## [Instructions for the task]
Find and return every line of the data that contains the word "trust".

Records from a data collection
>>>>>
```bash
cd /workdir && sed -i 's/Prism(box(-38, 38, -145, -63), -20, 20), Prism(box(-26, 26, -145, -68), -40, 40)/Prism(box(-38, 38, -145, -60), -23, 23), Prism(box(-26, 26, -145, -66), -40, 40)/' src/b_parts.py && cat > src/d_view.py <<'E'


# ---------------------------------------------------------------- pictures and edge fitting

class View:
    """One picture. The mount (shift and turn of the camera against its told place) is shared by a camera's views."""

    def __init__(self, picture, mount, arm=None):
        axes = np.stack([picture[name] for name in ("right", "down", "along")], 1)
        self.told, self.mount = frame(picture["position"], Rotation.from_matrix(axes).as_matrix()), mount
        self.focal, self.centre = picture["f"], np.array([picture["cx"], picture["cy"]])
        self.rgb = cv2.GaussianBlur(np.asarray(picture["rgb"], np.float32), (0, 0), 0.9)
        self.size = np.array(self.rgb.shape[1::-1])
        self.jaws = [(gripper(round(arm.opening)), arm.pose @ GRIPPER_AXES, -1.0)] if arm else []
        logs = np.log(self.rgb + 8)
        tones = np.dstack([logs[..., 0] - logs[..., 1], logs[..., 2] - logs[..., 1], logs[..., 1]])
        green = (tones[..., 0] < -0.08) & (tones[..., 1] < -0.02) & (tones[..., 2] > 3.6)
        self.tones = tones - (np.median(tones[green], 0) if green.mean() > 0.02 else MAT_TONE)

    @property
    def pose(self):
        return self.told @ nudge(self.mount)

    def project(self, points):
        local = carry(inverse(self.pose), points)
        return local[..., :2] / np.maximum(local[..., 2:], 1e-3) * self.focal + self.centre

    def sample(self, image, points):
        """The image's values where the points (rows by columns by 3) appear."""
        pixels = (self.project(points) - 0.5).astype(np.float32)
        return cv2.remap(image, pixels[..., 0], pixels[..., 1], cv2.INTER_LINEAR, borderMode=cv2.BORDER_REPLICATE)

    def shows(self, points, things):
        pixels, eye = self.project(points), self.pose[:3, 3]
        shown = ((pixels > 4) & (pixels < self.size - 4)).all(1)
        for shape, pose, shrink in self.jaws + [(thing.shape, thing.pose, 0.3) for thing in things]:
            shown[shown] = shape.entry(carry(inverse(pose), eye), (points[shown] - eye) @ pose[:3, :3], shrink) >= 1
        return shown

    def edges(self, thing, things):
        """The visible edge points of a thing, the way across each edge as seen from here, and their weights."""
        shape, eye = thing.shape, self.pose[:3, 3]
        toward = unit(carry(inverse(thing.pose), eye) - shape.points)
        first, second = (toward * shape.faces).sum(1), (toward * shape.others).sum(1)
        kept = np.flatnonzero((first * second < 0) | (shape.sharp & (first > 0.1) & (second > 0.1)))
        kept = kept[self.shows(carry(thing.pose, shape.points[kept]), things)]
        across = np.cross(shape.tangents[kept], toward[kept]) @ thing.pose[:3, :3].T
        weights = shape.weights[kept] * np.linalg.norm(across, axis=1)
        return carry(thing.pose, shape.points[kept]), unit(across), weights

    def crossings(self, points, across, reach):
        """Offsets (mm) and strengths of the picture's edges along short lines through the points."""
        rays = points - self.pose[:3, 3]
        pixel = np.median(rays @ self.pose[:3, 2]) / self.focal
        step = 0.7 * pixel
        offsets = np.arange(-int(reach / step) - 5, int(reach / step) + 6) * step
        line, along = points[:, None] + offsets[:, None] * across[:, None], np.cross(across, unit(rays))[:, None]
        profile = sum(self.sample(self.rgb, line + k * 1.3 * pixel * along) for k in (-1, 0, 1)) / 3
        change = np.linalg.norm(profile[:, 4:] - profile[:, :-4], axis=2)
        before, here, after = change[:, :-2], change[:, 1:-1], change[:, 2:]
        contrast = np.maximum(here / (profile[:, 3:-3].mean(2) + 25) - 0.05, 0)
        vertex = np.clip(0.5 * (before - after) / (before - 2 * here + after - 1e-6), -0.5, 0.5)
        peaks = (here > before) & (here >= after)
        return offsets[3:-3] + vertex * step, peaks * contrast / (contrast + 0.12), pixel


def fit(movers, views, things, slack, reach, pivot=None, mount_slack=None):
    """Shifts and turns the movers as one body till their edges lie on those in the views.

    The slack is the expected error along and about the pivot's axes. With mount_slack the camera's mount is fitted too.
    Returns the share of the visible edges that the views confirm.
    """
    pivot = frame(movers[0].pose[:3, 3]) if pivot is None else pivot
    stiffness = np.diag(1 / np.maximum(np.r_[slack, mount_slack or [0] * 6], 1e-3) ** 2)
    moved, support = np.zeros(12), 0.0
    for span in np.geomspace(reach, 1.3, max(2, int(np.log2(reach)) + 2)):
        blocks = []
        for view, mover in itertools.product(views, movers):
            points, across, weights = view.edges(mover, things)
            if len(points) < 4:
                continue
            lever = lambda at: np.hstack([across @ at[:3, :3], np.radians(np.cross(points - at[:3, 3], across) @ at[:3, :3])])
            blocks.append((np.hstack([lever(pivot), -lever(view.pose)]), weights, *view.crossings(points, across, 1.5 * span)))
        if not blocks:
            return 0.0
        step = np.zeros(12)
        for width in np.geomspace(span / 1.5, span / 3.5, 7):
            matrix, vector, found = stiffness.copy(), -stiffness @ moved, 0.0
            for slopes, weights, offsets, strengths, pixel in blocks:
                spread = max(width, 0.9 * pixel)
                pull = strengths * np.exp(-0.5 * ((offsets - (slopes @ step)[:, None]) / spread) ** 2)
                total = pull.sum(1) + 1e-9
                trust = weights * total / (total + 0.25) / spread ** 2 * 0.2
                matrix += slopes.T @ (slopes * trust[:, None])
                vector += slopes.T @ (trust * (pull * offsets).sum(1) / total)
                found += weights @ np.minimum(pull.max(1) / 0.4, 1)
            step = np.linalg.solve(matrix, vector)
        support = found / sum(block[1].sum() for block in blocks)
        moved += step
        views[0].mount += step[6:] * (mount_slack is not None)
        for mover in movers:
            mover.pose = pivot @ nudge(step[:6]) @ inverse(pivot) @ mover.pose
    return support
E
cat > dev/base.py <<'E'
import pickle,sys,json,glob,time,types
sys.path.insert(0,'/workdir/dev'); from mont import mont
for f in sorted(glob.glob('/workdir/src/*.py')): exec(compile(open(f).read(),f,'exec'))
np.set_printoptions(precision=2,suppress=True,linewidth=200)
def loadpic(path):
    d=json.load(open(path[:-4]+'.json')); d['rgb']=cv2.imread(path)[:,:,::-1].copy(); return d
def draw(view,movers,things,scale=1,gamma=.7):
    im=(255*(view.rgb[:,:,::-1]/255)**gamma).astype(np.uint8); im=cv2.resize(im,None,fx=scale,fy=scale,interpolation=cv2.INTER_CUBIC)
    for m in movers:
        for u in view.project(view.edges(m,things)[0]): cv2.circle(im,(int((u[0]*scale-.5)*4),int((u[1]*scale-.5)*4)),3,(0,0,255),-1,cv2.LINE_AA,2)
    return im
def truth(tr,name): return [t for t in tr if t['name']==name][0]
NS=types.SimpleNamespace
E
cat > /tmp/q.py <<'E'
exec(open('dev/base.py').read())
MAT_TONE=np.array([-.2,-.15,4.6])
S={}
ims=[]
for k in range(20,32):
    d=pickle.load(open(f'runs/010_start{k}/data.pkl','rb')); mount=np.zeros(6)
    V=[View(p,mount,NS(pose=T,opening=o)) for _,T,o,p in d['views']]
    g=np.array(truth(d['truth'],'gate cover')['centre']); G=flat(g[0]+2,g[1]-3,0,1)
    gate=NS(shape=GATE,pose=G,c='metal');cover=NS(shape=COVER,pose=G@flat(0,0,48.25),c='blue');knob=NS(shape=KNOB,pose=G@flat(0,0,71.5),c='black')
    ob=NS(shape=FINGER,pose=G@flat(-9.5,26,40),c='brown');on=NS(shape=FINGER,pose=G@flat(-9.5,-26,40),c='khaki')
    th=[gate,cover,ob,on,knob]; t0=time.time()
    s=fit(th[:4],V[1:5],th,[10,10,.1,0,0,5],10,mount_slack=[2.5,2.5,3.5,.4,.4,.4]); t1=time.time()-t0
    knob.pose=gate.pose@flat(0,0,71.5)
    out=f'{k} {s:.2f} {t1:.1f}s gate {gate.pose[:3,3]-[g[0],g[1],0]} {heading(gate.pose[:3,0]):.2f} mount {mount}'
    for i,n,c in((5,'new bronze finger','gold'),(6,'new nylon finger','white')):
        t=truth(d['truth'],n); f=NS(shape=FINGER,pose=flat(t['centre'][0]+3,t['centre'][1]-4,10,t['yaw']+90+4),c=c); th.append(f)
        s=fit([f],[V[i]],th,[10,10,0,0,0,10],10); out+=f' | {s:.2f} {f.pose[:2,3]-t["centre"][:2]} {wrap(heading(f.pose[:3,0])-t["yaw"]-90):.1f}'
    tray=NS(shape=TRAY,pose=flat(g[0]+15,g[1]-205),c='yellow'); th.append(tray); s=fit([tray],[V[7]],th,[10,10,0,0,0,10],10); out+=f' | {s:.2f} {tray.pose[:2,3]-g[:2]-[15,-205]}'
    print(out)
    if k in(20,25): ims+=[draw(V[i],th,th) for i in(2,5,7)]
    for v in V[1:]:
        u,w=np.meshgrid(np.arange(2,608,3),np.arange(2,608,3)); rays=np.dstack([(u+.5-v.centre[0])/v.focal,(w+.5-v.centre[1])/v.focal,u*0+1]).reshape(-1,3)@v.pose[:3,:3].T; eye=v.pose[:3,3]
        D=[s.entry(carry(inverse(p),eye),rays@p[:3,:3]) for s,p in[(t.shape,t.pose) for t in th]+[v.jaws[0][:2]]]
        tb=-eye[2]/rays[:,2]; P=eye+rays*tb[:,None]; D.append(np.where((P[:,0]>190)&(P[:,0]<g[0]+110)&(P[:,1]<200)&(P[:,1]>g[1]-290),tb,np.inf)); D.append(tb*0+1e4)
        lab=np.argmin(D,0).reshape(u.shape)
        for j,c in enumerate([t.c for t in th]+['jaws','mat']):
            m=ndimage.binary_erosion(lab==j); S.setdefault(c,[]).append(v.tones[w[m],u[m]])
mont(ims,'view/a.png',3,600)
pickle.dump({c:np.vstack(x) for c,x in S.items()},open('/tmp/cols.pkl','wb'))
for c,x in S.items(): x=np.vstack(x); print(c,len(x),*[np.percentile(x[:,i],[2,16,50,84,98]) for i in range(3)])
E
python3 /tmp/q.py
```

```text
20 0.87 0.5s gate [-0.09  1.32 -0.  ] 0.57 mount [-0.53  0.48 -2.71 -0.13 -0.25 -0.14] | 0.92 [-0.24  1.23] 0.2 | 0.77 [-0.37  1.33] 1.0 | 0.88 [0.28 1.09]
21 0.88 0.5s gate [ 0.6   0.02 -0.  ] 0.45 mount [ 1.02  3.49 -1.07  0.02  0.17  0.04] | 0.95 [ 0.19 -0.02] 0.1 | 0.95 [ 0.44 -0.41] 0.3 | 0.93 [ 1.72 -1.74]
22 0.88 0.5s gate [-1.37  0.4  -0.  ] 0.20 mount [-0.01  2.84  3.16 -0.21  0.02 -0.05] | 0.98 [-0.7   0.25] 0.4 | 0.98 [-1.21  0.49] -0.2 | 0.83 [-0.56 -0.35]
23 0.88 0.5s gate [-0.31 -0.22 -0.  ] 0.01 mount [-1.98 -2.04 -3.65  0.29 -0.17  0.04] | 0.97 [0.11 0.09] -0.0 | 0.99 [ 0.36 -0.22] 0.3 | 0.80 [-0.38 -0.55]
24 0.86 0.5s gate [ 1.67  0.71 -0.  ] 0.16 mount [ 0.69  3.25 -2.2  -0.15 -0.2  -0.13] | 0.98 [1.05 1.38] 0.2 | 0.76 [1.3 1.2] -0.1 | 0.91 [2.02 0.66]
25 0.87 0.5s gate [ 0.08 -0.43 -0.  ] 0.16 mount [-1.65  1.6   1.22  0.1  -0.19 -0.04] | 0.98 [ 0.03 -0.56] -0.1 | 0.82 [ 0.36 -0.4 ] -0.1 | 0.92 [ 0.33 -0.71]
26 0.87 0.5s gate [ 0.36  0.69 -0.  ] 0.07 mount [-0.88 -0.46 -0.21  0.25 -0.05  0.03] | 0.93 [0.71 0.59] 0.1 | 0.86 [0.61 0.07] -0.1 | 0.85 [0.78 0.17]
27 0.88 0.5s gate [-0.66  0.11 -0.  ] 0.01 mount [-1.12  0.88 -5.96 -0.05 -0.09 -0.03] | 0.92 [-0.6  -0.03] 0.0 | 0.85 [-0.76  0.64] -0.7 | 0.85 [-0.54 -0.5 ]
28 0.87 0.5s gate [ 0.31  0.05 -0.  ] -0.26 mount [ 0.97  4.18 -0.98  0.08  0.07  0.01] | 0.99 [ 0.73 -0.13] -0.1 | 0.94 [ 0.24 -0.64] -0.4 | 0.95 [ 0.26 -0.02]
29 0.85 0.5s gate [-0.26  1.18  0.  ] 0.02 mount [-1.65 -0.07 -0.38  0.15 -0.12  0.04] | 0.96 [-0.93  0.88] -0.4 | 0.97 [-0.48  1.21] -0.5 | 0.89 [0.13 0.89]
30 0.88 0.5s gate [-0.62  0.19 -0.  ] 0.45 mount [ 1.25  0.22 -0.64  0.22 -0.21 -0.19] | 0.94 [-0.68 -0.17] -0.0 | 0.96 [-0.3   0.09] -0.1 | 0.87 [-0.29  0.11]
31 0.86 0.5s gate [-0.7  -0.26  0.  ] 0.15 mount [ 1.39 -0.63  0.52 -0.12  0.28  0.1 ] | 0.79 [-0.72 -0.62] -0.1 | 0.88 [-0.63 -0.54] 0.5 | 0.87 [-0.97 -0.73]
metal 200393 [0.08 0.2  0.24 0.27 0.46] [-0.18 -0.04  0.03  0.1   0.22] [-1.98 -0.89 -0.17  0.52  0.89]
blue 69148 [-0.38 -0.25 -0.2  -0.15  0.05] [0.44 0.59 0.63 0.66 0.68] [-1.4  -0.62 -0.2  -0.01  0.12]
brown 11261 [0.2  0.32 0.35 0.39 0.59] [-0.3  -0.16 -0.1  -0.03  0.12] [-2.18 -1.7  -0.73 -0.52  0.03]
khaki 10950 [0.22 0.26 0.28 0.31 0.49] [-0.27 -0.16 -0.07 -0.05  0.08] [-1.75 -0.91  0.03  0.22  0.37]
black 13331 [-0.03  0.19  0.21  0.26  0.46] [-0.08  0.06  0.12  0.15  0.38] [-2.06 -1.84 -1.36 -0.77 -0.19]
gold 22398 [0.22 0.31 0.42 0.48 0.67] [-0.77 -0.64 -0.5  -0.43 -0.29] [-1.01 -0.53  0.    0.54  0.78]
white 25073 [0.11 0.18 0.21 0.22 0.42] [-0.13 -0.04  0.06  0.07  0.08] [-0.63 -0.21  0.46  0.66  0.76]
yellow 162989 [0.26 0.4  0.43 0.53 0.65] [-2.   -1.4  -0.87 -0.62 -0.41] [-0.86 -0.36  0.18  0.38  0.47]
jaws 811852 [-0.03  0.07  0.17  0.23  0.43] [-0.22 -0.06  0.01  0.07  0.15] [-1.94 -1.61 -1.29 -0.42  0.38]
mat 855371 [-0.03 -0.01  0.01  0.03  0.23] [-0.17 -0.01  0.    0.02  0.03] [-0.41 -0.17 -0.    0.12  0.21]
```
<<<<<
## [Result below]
                trust = weights * total / (total + 0.25) / spread ** 2 * 0.2
                matrix += slopes.T @ (slopes * trust[:, None])
                vector += slopes.T @ (trust * (pull * offsets).sum(1) / total)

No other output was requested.